Low-complexity End-to-End Performance Optimization in MIMO Full-Duplex Relay Systems (1311.3428v1)

Abstract: In this paper, we deal with the deployment of full-duplex relaying in amplify-and-forward (AF) cooperative networks with multiple-antenna terminals. In contrast to previous studies, which focus on the spatial mitigation of the loopback interference (LI) at the relay node, a joint precoding/decoding design that maximizes the end-to-end (e2e) performance is investigated. The proposed precoding incorporates rank-1 zero-forcing (ZF) LI suppression at the relay node and is derived in closed-form by solving appropriate optimization problems. In order to further reduce system complexity, the antenna selection (AS) problem for full-duplex AF cooperative systems is discussed. We investigate different AS schemes to select a single transmit antenna at both the source and the relay, as well as a single receive antenna at both the relay and the destination. To facilitate comparison, exact outage probability expressions and asymptotic approximations of the proposed AS schemes are provided. In order to overcome zero-diversity effects associated with the AS operation, a simple power allocation scheme at the relay node is also investigated and its optimal value is analytically derived. Numerical and simulation results show that the joint ZF-based precoding significantly improves e2e performance, while AS schemes are efficient solutions for scenarios with strict computational constraints.

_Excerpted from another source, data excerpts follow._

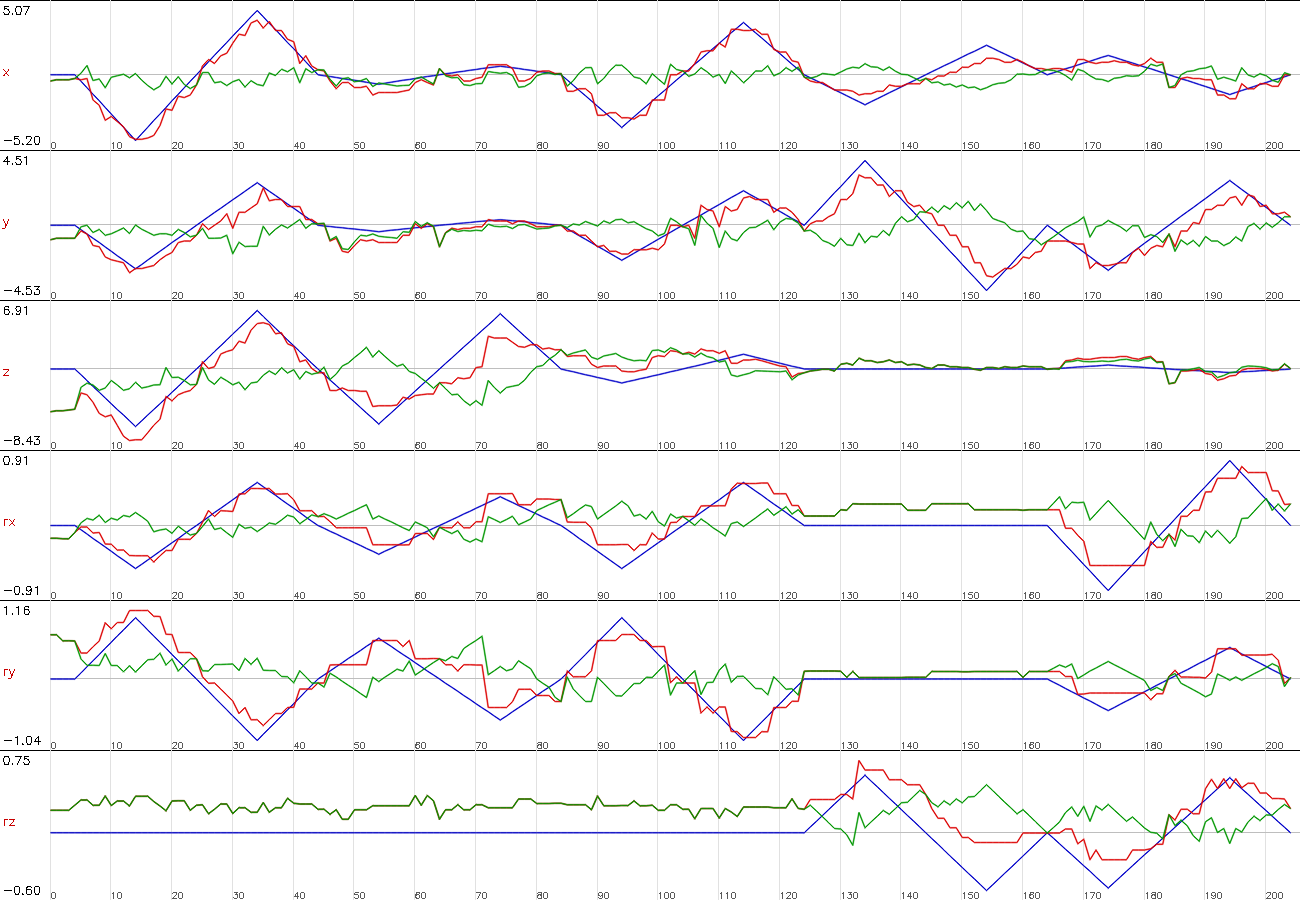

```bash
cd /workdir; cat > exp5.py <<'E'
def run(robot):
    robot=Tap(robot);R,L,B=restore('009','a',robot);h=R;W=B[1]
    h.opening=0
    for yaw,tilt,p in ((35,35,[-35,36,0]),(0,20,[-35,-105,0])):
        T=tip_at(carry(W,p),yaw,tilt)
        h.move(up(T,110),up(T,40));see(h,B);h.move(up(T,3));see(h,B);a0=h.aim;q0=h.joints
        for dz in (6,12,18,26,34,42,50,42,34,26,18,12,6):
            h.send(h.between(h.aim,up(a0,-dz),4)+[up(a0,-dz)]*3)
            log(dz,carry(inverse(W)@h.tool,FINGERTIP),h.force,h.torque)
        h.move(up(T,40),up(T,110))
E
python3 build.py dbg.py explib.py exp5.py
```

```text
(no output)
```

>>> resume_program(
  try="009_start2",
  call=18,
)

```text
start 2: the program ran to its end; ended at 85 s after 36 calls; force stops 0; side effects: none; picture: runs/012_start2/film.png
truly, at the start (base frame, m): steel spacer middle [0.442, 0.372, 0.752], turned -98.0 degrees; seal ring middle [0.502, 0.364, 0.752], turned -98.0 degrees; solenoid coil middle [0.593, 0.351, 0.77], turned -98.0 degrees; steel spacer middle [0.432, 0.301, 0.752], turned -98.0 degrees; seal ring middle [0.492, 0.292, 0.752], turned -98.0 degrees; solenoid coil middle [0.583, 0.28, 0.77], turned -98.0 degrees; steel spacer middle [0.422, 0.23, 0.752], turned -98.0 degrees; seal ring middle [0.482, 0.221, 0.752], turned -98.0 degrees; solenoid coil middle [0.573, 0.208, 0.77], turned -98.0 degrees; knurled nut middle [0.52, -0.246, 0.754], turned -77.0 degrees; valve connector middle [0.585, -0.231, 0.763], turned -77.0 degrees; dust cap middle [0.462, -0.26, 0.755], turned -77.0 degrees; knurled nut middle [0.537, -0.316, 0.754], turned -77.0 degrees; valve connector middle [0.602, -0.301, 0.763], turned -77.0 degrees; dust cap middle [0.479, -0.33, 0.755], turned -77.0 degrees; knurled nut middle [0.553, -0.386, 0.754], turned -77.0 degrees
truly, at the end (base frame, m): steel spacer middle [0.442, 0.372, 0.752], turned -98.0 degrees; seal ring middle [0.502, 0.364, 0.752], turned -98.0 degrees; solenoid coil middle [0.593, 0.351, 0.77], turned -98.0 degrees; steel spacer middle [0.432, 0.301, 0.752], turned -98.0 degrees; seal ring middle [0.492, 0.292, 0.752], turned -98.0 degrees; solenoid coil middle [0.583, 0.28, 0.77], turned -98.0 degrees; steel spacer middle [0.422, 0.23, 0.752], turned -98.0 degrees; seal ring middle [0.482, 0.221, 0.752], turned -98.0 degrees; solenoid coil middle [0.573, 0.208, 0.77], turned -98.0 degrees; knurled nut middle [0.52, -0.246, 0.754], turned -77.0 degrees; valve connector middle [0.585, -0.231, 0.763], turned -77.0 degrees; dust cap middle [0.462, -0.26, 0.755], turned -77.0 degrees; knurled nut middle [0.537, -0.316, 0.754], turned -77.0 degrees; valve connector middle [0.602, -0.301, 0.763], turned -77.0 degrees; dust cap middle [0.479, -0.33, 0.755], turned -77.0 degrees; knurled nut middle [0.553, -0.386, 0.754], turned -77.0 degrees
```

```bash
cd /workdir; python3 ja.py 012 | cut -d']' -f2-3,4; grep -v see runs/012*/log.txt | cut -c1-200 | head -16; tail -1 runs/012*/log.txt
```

• The paper introduces a joint precoding and decoding strategy that effectively mitigates loopback interference using a zero-forcing criterion.
• It derives closed-form solutions and analyzes outage performance, demonstrating improved end-to-end SNR and diversity order.
• The study explores low-complexity antenna selection schemes, offering viable alternatives for systems with limited computational resources.

Summary of "Low-complexity End-to-End Performance Optimization in MIMO Full-Duplex Relay Systems"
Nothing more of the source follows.